Había terminado, al parecer, completado su monólogo. Lo único que quedaba era el sonido de una respiración áspera, la de Jago Reeth, y fuera, los chillidos de las gaviotas y las ráfagas de viento y el estrépito de las olas. En una serie de televisión bien equilibrada, pensó Bea, ahora Reeth se levantaría, saldría corriendo hacia la puerta y se arrojaría por el precipicio, después de haber perpetrado por fin la venganza que había planeado y de que ya no le quedara ninguna razón más para seguir viviendo. Saltaría y se reuniría con su hijo muerto Jamie. Pero, por desgracia, no estaban en una serie de televisión.

Su rostro parecía iluminado desde dentro. Tenía baba en las comisuras de la boca y los temblores habían empeorado. Bea vio que estaba esperando la reacción de Ben Kerne a su actuación, a que Ben Kerne aceptara una verdad que nadie podía alterar y que nadie podía comprender.

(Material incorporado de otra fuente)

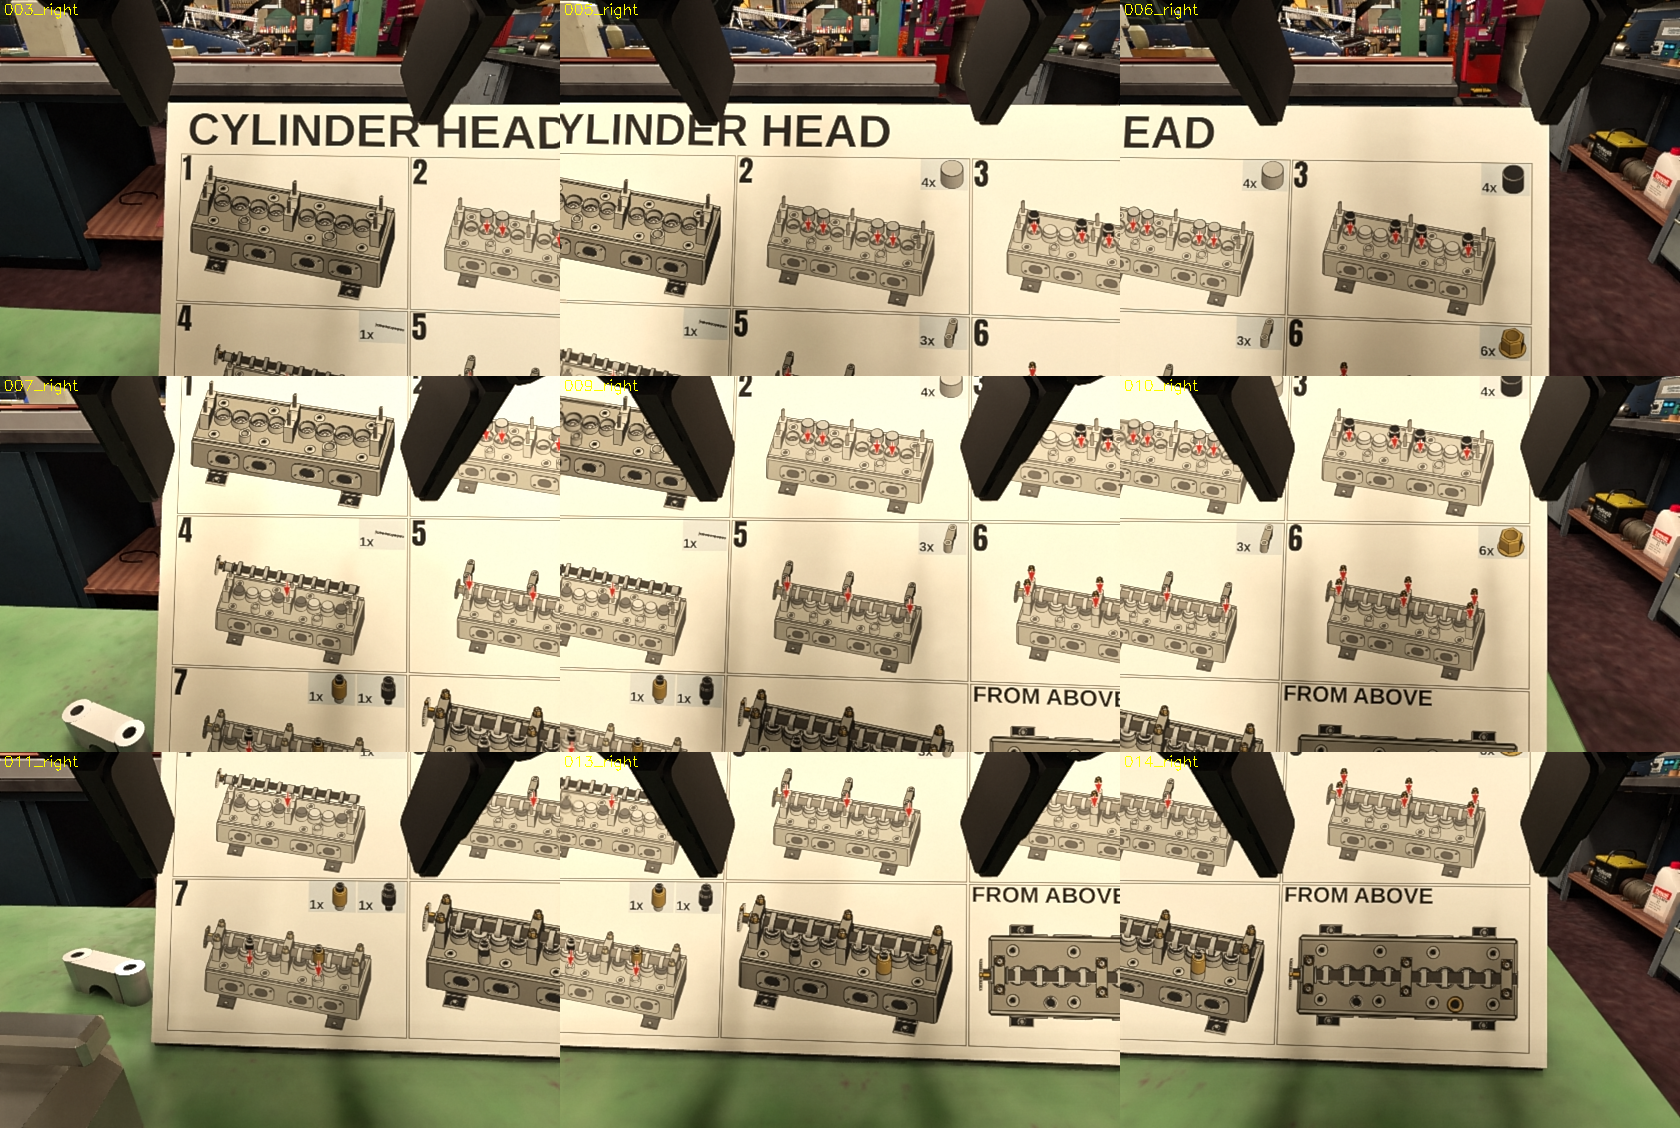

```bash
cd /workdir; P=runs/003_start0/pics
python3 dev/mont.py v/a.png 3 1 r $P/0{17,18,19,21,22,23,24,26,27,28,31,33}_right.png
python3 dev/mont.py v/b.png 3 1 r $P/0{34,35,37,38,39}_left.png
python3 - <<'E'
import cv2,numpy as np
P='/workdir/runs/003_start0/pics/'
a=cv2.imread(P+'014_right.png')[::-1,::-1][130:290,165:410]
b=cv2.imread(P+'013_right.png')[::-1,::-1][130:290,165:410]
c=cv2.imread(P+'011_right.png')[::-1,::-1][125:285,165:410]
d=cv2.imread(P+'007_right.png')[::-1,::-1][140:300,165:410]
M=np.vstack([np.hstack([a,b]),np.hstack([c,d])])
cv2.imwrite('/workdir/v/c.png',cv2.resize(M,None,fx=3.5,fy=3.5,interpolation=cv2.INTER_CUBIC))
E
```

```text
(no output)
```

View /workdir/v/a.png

Al fin, Ben levantó la cabeza y reaccionó.

– Santo -anunció- no era hijo mío.

Capítulo 29

El chillido de las gaviotas pareció subir de volumen y desde muy abajo el embate de las olas en las rocas indicaba que estaba subiendo la marea. Ben pensó en lo que significaba aquello y en la ironía que encerraba: hoy las condiciones para surfear eran excelentes.

Jago Reeth no respiraba, había cogido aire y lo había retenido mientras intentaba decidir quizá si creer o no lo que Ben había dicho. Para Ben, ya no importaba lo que la gente creyera. Al final, tampoco importaba que Santo no fuera sangre de su sangre. Porque entendía que habían sido padre e hijo de la única manera que importaba serlo entre un hombre y un chico, una manera que tenía todo que ver con la historia y la experiencia y nada con una célula que nadaba a ciegas y penetra por puro azar en un óvulo. Así, sus fracasos eran igual de profundos de lo que lo habrían sido los de un padre biológico con su hijo. Porque todos sus movimientos paternales habían sido resultado del miedo y no del amor, siempre esperando a que Santo mostrara los colores de sus verdaderos orígenes. Como después de la adolescencia nunca conoció a ninguno de los amantes de su mujer, esperó a que las características menos deseables de ella se manifestaran en su hijo y cuando aparecía algo remotamente similar a Dellen, Ben centraba su atención y pasión en ello. Prácticamente moldeó a Santo a imagen y semejanza de su madre, tan grande fue el énfasis que puso en cualquier cosa que tuviera el niño que se pareciera a ella.